Publications since 2018
Partner Institution: ARC Centre of Excellence in Exciton Science; The University of Sydney; The University of Melbourne; Monash University; RMIT University; The University of NSW; CSIRO System: Magnus, Topaz Areas of science: Chemistry, Physics Applications used: LAMMPS, Siesta, Quantum Espresso

The Challenge

Metal halide perovskites are a class of minerals that could revolutionise renewable energy generation.  Perovskite solar cells can capture sunlight as efficiently as silicon, but can be manufactured in a completely different way.  Rather than melting, slowly crystallising and then slicing fine wafers from a large crystal, as is done with silicon to make solar cells and computer chips, metal halide perovskites can be formed into thin crystalline films by depositing a solution of their component parts onto an appropriate base and then removing the solvent, effectively ‘printing’ the solar cell on a surface.

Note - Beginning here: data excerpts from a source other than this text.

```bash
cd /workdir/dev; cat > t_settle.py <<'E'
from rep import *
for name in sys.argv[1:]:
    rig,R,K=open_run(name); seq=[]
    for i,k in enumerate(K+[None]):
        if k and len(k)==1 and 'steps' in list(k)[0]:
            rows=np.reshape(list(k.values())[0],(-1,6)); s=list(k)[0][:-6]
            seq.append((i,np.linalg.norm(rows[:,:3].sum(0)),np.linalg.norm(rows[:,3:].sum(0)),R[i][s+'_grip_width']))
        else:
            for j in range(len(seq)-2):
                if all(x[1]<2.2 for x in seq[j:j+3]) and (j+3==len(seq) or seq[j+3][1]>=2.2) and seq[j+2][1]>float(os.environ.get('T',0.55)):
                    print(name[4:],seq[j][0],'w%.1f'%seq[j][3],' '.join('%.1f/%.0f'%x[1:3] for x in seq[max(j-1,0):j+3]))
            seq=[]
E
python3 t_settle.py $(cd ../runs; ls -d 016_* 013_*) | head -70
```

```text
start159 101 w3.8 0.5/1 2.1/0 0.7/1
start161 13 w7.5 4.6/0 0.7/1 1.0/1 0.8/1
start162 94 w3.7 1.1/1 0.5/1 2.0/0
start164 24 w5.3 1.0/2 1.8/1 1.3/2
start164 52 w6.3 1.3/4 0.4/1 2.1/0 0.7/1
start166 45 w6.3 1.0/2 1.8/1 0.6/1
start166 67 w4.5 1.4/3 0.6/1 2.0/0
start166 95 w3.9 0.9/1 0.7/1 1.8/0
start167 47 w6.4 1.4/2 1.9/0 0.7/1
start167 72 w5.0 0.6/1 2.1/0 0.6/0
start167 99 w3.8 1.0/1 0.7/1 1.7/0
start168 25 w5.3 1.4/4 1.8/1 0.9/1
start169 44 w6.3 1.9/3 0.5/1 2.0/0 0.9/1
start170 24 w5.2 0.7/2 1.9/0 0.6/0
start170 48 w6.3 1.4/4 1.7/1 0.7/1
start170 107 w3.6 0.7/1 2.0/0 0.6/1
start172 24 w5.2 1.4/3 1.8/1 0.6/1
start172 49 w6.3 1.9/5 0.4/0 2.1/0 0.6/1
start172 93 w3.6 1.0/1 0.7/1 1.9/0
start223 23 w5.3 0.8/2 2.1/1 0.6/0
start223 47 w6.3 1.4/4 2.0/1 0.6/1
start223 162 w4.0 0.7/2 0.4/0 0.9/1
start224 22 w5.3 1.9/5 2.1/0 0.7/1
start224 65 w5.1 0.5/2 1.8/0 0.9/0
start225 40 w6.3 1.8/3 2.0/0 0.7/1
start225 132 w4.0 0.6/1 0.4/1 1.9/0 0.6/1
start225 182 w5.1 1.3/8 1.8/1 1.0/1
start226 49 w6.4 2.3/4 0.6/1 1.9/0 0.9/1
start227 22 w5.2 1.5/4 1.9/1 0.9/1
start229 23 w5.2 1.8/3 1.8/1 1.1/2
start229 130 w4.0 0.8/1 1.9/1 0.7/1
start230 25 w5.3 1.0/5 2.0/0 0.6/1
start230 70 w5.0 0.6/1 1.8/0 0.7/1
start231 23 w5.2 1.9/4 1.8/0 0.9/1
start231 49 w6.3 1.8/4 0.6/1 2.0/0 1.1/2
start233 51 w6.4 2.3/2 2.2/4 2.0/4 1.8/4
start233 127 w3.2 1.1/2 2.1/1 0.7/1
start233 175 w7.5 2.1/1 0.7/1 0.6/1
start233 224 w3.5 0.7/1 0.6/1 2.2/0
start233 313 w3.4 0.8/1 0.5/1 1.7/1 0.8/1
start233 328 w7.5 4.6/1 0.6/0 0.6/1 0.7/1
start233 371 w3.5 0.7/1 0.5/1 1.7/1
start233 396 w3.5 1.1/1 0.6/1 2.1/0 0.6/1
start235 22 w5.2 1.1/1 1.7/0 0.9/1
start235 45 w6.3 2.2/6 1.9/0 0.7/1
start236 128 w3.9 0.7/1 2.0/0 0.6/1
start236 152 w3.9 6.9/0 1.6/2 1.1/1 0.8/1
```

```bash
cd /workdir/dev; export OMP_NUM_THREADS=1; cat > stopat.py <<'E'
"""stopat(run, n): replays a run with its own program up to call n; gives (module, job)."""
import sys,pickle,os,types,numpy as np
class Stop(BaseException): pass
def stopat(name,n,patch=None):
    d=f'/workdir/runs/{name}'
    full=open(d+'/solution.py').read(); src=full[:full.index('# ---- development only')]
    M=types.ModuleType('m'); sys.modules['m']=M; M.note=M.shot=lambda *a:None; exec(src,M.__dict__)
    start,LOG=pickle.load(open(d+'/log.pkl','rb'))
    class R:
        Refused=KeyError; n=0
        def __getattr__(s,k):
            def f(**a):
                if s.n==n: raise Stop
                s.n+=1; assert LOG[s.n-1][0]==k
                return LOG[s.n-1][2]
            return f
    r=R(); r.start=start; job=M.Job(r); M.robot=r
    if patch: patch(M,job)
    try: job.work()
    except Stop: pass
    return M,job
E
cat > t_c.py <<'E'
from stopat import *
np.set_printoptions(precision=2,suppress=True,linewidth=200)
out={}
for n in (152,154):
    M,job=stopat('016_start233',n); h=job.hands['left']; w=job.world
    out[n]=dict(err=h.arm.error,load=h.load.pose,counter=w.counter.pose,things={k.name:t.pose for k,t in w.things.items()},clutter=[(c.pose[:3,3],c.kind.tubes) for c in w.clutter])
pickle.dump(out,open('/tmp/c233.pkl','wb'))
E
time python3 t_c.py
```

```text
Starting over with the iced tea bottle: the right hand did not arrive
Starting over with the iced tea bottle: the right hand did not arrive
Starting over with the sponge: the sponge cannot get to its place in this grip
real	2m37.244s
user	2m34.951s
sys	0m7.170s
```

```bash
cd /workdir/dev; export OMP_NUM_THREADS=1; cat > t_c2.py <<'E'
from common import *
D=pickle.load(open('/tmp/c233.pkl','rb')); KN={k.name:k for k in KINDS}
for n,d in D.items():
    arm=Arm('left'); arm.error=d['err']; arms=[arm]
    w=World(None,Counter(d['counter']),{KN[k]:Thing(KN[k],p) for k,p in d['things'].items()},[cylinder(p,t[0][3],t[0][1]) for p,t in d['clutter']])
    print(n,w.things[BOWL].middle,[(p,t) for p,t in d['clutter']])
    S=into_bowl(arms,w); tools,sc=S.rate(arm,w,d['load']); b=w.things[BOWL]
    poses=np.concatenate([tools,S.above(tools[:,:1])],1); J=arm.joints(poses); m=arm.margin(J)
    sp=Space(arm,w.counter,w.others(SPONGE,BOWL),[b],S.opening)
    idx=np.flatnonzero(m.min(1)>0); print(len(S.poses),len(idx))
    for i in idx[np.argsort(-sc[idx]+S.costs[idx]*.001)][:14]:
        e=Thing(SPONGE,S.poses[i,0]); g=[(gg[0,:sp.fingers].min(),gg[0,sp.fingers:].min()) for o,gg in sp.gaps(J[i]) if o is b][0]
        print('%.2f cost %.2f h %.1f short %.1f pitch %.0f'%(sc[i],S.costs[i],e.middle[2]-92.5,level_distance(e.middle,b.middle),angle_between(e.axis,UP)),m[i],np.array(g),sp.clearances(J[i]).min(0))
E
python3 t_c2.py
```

A continuous printing process offers a low-cost route to solar cells on a range of surfaces, but while these can be produced at small scale, it is very difficult to form uniform thin films of perovskite at large scale.  Trial-and-error printing is narrowing down the conditions needed to reproducibly produce thin crystalline layers, but very small changes in crystallisation conditions can lead to big differences in final product performance.  Researchers still need a deeper understanding of how perovskite crystals form at the molecular level, and how to influence their crystallisation to make a more robust and reproducible commercial product.  They also need a better understanding of how these thin films degrade in the presence of water, and how the insertion of other molecules into the crystalline film can inhibit that process.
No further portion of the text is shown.